Chronic Pain
More than 100 million Americans suffer from the distress and limitations of chronic pain. More than all of those suffer from diabetes, heart disease and cancer. Medical costs and lost productivity and exceeds $600 billion annual. In addition to any financial considerations for the larger society, there are significant personal and family cost for an individual suffering from chronic pain. There is the loss of income, diminished physical and leisure activities, greatly disturbed relationships, lack of adequate sleep, declining health in other areas, emotional distress and a loss of quality of life in general.
Pain-focused thinking, beliefs and attitudes begin to dominate the day-to-day experience of the Chronic Pain sufferer.
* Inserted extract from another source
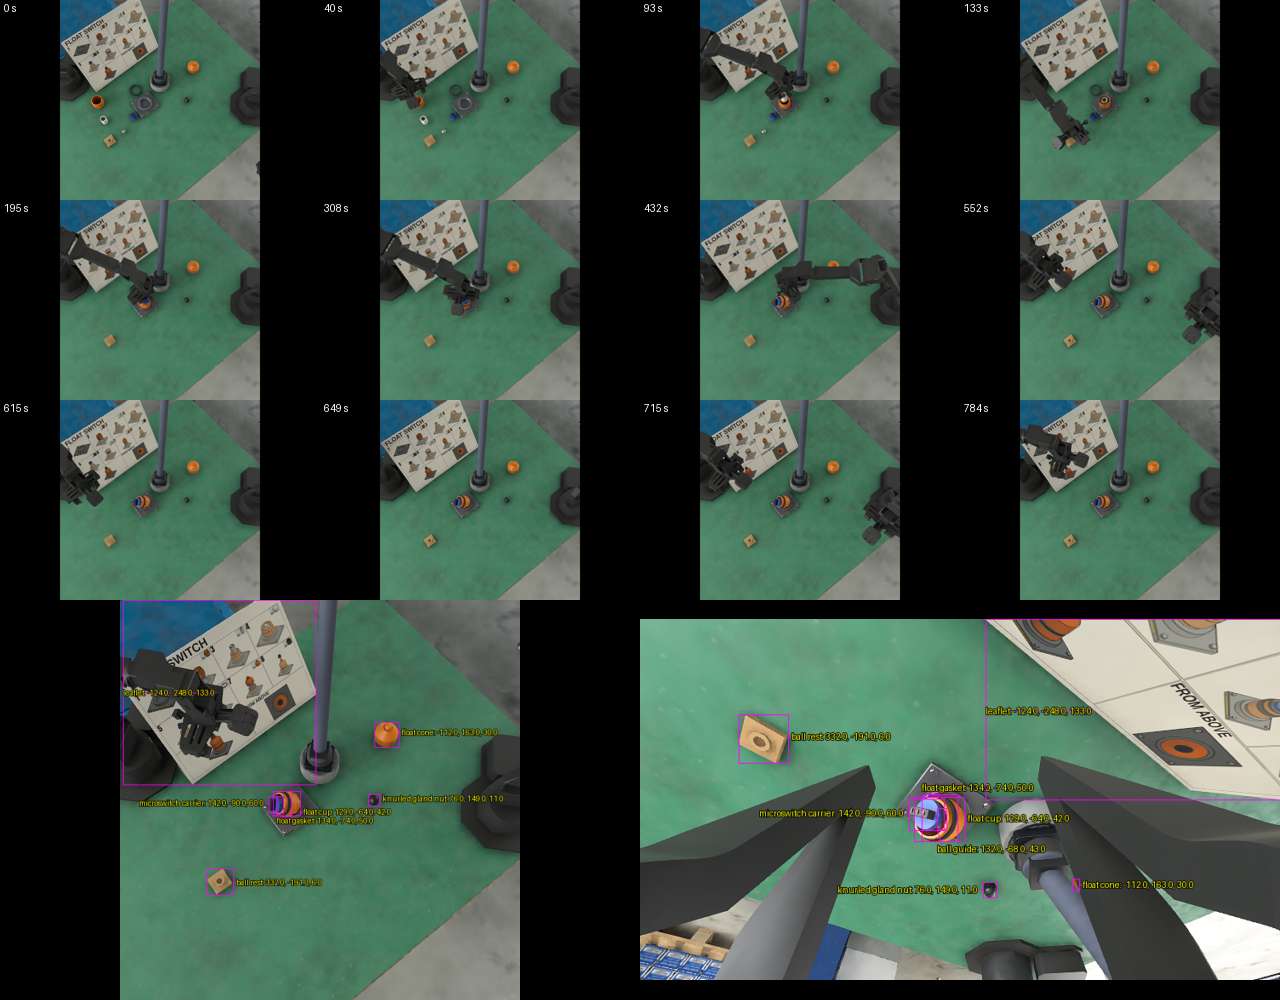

On the surface chronic pain seems to be primarily a physical condition, but when we look deeper, pain, particularly persistent pain, becomes embedded in emotions and the mind. In fact, what is remarkable, but too often overlooked, is that one’s mental state of thoughts, beliefs, attitudes and feeling is often the largest regulator of the perceived level pain.
Mind Based Chronic Pain
An area that initially caused acute pain may be healed and the initial reason for pain as a protective warning signal resolved. Unfortunately, if acute pain is around for 3 to 6 months there becomes an increasing risk of developing Chronic Pain.
The experience of pain migrates from a home in the neuro-network of somatic (body associated) regions of the brain to the executive (story making and belief) regions of the brain. As a home is created and embellished in the thought and story holding parts of the Chronic Pain become more thoroughly embedded. In time, conscious and unconscious thoughts, belief, attitudes and emotions become the primary driving force of Chronic Pain.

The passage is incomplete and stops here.